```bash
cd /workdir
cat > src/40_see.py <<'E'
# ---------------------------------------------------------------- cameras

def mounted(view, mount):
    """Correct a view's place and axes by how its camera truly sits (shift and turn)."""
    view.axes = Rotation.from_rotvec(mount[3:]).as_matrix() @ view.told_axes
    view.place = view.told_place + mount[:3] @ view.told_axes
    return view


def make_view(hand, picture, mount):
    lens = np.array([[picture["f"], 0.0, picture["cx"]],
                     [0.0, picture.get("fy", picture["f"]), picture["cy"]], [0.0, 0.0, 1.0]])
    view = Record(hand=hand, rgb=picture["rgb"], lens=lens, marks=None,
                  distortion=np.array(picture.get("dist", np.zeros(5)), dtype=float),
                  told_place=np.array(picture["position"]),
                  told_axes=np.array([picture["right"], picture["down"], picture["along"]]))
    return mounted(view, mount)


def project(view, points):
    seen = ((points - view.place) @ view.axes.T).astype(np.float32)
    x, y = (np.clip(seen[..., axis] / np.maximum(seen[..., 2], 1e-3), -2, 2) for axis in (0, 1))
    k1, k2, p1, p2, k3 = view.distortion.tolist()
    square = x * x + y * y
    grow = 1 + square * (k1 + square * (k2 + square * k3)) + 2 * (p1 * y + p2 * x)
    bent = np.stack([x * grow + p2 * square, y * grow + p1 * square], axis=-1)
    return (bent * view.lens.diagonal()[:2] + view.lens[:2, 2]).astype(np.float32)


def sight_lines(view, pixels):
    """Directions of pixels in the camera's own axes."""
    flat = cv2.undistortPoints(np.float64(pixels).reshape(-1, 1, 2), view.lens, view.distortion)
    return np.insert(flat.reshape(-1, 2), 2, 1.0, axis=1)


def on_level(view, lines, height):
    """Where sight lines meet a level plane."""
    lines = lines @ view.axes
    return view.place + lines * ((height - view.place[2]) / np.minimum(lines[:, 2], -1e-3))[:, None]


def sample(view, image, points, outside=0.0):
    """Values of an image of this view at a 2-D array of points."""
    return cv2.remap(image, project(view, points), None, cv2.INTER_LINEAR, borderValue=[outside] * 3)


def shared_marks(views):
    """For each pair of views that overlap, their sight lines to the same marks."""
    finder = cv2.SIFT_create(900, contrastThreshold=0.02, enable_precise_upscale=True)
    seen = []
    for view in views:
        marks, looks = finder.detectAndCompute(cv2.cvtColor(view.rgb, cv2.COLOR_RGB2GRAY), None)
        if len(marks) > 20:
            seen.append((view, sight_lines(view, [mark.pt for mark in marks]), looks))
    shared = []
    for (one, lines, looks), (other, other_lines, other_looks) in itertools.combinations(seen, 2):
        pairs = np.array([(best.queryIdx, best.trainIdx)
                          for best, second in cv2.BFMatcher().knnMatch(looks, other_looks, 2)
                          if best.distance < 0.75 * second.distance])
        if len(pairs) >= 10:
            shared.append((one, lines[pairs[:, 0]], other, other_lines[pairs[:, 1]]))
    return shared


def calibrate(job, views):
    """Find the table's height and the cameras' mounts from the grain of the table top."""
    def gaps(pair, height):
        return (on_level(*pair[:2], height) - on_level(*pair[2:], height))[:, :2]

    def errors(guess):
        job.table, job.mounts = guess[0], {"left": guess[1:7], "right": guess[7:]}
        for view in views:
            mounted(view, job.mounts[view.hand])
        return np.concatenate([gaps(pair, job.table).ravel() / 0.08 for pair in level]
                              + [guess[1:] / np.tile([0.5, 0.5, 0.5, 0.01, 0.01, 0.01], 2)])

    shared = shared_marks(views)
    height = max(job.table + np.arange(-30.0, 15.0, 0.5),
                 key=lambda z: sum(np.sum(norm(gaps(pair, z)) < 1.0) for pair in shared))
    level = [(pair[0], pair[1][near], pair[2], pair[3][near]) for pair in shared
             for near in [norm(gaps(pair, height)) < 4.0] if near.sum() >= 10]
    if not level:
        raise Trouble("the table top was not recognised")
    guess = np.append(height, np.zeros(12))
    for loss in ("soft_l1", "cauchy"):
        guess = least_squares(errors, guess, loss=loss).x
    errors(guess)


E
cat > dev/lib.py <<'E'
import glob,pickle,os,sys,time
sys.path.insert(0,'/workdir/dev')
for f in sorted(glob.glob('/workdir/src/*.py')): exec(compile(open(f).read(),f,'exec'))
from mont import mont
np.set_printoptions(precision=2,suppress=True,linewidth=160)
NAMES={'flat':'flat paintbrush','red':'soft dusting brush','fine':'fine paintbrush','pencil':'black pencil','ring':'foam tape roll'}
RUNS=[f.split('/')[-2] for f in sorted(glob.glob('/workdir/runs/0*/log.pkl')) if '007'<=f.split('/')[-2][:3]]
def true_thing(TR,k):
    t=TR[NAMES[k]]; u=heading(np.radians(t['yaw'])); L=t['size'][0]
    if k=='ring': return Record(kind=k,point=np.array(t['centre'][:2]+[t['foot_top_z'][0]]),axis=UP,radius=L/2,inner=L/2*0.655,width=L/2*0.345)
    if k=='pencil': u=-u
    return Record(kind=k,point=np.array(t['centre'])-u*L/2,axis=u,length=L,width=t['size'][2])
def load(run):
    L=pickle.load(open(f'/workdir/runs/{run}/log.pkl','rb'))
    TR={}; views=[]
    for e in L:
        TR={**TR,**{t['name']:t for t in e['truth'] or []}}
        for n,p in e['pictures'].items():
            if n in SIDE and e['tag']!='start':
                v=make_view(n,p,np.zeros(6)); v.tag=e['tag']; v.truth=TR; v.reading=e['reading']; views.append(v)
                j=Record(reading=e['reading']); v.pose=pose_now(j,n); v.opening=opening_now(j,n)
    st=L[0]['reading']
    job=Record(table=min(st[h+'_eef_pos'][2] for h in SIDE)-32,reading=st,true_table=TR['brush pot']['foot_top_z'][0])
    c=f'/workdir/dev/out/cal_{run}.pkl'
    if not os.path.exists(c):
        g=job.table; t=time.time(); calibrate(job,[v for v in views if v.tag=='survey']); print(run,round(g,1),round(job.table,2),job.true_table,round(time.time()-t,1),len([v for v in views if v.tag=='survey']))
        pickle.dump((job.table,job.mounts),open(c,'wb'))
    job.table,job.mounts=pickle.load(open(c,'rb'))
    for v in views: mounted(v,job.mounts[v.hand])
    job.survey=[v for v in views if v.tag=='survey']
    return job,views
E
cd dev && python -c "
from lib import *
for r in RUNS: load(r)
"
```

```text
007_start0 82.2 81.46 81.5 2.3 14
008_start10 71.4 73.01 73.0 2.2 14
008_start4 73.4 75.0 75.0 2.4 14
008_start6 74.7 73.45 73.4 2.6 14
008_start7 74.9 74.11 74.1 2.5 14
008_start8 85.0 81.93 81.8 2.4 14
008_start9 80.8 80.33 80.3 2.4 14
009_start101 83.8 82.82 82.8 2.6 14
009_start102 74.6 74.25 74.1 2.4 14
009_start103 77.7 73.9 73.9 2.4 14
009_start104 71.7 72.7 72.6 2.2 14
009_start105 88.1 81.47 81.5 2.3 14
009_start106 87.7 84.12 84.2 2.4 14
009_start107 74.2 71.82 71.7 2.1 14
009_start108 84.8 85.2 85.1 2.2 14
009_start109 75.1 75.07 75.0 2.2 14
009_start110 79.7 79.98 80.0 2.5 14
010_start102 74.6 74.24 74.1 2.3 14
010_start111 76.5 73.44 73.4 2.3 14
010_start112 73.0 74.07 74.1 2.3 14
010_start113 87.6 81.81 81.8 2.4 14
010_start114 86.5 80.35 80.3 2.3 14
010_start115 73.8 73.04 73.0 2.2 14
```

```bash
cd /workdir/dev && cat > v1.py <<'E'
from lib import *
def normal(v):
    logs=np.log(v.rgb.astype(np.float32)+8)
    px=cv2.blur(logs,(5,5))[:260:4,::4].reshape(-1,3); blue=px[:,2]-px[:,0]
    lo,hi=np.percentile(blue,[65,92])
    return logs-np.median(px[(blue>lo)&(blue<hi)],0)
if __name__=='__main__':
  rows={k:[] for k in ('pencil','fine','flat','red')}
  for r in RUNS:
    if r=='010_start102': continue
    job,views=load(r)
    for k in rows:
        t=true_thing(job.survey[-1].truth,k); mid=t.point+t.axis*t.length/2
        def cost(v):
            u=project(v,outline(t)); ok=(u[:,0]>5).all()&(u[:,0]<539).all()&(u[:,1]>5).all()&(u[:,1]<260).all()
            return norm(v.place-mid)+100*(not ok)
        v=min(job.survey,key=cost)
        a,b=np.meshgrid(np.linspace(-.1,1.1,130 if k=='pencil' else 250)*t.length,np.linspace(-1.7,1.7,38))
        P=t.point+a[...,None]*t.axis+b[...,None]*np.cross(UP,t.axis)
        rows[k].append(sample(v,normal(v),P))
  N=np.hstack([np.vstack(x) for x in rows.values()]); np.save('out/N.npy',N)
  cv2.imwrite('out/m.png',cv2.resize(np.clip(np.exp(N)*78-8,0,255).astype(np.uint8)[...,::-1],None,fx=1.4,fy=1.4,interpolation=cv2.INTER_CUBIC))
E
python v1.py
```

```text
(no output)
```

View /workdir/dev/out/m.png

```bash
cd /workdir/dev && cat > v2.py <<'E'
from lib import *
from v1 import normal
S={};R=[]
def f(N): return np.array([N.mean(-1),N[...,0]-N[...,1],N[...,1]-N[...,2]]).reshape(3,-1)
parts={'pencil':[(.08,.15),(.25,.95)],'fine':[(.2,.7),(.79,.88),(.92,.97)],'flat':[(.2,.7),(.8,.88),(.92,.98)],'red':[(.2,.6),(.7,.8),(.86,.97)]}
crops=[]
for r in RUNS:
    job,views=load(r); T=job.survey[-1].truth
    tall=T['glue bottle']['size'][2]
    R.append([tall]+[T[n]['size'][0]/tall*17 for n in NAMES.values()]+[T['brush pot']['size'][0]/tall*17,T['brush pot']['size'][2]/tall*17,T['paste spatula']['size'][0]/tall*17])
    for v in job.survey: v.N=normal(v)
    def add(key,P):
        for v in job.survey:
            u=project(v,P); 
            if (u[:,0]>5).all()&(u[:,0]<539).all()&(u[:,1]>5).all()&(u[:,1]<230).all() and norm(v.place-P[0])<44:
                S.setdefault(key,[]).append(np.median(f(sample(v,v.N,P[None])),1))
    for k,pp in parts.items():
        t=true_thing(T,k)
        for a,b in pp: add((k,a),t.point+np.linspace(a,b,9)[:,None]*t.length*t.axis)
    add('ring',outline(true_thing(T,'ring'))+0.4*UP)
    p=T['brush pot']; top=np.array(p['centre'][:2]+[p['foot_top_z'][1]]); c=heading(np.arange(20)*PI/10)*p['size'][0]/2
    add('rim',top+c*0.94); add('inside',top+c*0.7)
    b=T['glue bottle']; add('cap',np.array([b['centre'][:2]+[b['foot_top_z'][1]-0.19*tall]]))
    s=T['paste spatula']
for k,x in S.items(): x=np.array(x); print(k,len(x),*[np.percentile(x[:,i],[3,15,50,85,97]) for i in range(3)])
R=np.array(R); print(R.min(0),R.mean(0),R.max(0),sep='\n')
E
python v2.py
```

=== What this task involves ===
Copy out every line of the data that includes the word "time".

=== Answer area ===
import glob,pickle,os,sys,time
        g=job.table; t=time.time(); calibrate(job,[v for v in views if v.tag=='survey']); print(run,round(g,1),round(job.table,2),job.true_table,round(time.time()-t,1),len([v for v in views if v.tag=='survey']))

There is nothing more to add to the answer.